ITEA Impact story
Ensuring interoperability of card payments across Europe and beyond
- EPAS has paved the way to a series of universal ISO standardised specifications for European card payments free of royalty and charges. Ultimately, this has been extended worldwide with the endorsement of the EPAS specifications (CAPE) as a global ISO 20022 message standard.
- ISO 20022 is today ‘the’ reference in standardisation in finance. Instant payment solutions are being developed today based on ISO 20022 credit transfer standards which may, in the future, facilitate the development of hybrid card and credit transfer payment solutions.
- EPAS has been targeted by Groupement des Cartes Bancaires as a unique opportunity for its members to address the need for a unified European market for payments as set out by the European Commission. It also provides an appropriate way to rely on open royalty-free standards ensuring robust independence vis-à-vis some proprietary norms owned by and under the control of other industry stakeholders. Such independence is viewed as the only way to maintain today’s domestic scheme autonomy vis-à-vis the influence of some major global networks.
- EPAS provides a major competitive advantage to retailers operating card payments in different
- Total S.A., operating and managing 8 different electronic payment systems in Europe, selected EPAS to reduce its heavy dependence on terminal manufacturers and payment solution providers.
- AccorHotels found in EPAS standards the ability to overcome the deployment complexity and the costs related to heterogeneous standards among European countries.
Several years ago, the European card payment industry, terminal manufacturers, processors and payment system providers worked together - in line with the preference given by the European Central Bank and the European Commission for ISO 20022 standards - to implement SEPA, the Single Euro Payments Area. SEPA aimed at facilitating payments in Europe beyond national borders in order to achieve a single domestic market of payments. However, this requires the full harmonisation of payment-card use – a necessary step to ensure the complete interoperability of national card payment schemes. The ITEA EPAS project (2006-2008) aimed to involve the main actors of the card payment industry to deliver global standards that would enable European retailers to rely on common specifications for their card acquiring operations. The EPAS project gathered together various actors belonging to the European card payment industry such as Groupement des Cartes Bancaires, Ingenico, ATOS Worldline, Verifone, Wincor- Nixdorf, Total, Equens and many others.

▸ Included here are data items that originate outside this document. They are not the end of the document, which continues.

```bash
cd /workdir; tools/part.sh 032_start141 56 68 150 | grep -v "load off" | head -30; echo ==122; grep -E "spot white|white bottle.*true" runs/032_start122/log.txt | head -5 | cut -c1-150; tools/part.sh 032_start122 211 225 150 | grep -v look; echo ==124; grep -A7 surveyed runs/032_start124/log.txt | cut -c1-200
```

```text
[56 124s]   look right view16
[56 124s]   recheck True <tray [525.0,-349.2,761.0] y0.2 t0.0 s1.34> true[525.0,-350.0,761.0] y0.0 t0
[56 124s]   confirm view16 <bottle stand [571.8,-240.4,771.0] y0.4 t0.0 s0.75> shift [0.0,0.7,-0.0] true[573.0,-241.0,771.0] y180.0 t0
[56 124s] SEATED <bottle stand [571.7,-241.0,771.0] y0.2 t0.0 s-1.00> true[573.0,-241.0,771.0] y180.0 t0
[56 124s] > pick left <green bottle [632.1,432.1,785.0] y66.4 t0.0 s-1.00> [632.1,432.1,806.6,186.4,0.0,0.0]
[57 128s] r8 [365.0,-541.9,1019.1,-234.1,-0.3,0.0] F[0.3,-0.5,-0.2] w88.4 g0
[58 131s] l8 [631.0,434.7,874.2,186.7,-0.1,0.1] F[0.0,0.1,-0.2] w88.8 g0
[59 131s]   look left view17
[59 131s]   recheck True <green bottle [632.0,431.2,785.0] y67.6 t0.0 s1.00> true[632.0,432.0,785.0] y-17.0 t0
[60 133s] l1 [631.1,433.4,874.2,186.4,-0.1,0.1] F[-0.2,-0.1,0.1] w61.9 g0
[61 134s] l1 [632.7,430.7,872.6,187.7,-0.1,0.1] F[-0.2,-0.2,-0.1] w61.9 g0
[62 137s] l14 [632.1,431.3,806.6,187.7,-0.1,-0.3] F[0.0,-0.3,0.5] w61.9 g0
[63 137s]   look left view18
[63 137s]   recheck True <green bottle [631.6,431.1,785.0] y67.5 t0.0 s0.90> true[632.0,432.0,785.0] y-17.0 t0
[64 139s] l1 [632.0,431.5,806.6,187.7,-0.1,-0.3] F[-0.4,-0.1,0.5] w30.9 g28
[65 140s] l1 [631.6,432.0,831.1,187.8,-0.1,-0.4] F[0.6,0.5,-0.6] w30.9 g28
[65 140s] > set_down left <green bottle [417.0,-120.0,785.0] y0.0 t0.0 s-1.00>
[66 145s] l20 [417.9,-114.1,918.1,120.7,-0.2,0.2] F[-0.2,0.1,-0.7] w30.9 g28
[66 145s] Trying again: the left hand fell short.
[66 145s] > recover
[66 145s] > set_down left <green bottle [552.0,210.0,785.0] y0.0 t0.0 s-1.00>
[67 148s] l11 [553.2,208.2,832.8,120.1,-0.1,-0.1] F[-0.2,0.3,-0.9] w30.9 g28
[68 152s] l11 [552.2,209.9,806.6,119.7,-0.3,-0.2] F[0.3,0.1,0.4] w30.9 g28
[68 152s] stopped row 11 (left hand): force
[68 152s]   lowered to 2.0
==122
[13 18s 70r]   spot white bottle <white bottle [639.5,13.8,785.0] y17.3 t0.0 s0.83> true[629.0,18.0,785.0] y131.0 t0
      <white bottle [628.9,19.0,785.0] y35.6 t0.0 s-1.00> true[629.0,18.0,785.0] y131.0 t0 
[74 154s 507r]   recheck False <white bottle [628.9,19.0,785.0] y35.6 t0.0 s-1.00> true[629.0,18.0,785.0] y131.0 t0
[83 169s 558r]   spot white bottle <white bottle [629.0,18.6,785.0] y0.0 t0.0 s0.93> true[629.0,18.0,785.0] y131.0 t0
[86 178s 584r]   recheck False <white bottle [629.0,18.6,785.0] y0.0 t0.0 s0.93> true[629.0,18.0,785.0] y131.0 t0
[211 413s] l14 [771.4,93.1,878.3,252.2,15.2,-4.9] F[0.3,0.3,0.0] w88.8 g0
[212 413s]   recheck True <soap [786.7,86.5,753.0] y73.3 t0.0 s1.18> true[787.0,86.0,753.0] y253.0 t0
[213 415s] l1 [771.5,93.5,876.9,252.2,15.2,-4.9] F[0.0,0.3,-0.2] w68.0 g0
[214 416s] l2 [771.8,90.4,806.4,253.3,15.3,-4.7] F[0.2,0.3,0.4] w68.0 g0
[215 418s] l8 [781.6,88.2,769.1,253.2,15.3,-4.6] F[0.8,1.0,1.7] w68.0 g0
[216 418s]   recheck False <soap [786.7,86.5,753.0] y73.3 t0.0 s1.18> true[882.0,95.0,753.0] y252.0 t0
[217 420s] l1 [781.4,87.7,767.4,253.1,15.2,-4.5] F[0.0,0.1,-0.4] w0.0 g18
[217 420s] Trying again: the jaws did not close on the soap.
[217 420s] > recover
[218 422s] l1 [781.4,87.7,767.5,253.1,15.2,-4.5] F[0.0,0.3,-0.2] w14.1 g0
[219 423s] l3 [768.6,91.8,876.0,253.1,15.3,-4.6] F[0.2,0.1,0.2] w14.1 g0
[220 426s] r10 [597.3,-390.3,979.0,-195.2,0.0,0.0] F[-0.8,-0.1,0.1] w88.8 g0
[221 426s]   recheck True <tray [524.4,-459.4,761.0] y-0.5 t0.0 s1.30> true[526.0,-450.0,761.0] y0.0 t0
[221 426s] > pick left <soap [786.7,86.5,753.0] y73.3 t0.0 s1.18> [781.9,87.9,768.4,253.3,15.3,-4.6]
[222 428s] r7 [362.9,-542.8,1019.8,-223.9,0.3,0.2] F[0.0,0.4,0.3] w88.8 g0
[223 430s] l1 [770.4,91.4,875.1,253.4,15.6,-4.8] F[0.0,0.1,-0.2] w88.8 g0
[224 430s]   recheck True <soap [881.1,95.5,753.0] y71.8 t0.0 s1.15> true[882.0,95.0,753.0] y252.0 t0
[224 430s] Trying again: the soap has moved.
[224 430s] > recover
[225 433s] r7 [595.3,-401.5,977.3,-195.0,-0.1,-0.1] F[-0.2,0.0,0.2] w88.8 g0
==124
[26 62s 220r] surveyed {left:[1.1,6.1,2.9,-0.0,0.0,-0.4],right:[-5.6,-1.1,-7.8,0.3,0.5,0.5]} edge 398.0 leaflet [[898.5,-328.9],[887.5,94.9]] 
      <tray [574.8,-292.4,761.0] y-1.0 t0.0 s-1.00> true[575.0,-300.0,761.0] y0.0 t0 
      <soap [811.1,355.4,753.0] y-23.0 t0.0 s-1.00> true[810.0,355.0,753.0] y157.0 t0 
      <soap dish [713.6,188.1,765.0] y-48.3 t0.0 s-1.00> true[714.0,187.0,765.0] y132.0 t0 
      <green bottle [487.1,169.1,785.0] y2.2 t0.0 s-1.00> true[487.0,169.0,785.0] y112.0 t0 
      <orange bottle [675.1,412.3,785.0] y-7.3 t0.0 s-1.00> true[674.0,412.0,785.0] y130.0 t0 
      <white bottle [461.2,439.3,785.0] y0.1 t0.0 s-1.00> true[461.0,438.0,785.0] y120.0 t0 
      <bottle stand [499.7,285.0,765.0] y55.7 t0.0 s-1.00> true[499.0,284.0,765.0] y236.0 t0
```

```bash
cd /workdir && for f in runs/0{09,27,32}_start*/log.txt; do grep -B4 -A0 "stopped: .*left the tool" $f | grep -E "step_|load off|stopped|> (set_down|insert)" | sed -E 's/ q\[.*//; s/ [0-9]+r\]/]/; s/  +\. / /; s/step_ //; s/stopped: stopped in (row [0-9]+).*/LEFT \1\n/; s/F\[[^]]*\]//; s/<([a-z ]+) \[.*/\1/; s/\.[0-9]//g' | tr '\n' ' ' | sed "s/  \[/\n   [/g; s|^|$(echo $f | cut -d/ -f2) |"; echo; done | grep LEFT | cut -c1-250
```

EPAS contributed to the achievement of SEPA by delivering a series of specifications that enable a smooth migration from non-interoperable proprietary solutions with dedicated interfaces to an open environment based on interoperable hardware and software components from different manufacturers. This work resulted in three major components for point-of-interaction (POI) transactions:
- An acceptor-acquirer protocol covering authorisation, completion, rejection, reconciliation, diagnostic and specific service exchanges between an acceptor (merchant) and an acquirer (bank of the merchant) of card payment transactions.
- A terminal management system (TMS) between a card payment terminal and the bank of the merchant for the management and the downloading of software and functional/security parameters into the terminal.
- A retailer protocol covering a series of administrative, payment-services and device-services exchanges between a sales application controlled by a merchant (retailer) and a payment application; ensuring a clear separation between sales and payment functions.
A first working demonstration of the EPAS standard took place in November 2008.
After the project end, a formal not-for-profit legal structure – EPASOrg - was set up with the aim of providing a global platform for the evolution and further maintenance of the standards. A year later (November 2010), EPASOrg delivered the very first series of universal ISO 20022 standards for card payments.
In October 2014, the OSCar consortium and CIR SEPA-Fast technical working group joined EPASOrg to create ‘nexo’, an organisation whose aim is to design, develop, promote and maintain card payment and cash withdrawal standards, protocols and implementation specifications under a universal ISO 20022 standardisation process. There are currently 32 principal members of nexo, including American Express, VISA, Mastercard, BNP Paribas, Crédit Agricole, SNCF, TOTAL and Auchan. Furthermore, there are 44 associate members, such as AccorHotels, Ayden, FIS, Lidl, LVMH and Subway.
Major international card schemes involved in acquirer-toissuer card payment such as Visa, Mastercard, AMEX and Discover have ultimately come to the conclusion that ISO 20022 would progressively lead to the replacement of the legacy ISO 8583 industry standard which is still extensively used worldwide. A dedicated initiative in the acquirer-tocard issuer domain, ISO 20022 ATICA, involving the above actors aims at bridging the standard gap by completing the existing series of ISO 20022 card payment standards. The outcome of this work will enable a terminal using the EPAS standard to further reach a card issuer through the ATICA norm and so provide a full-fledged ISO 20022 solution from one end of the chain (the terminal initiating the card payment) to the other end (the issuer of the card giving the authorisation for the payment).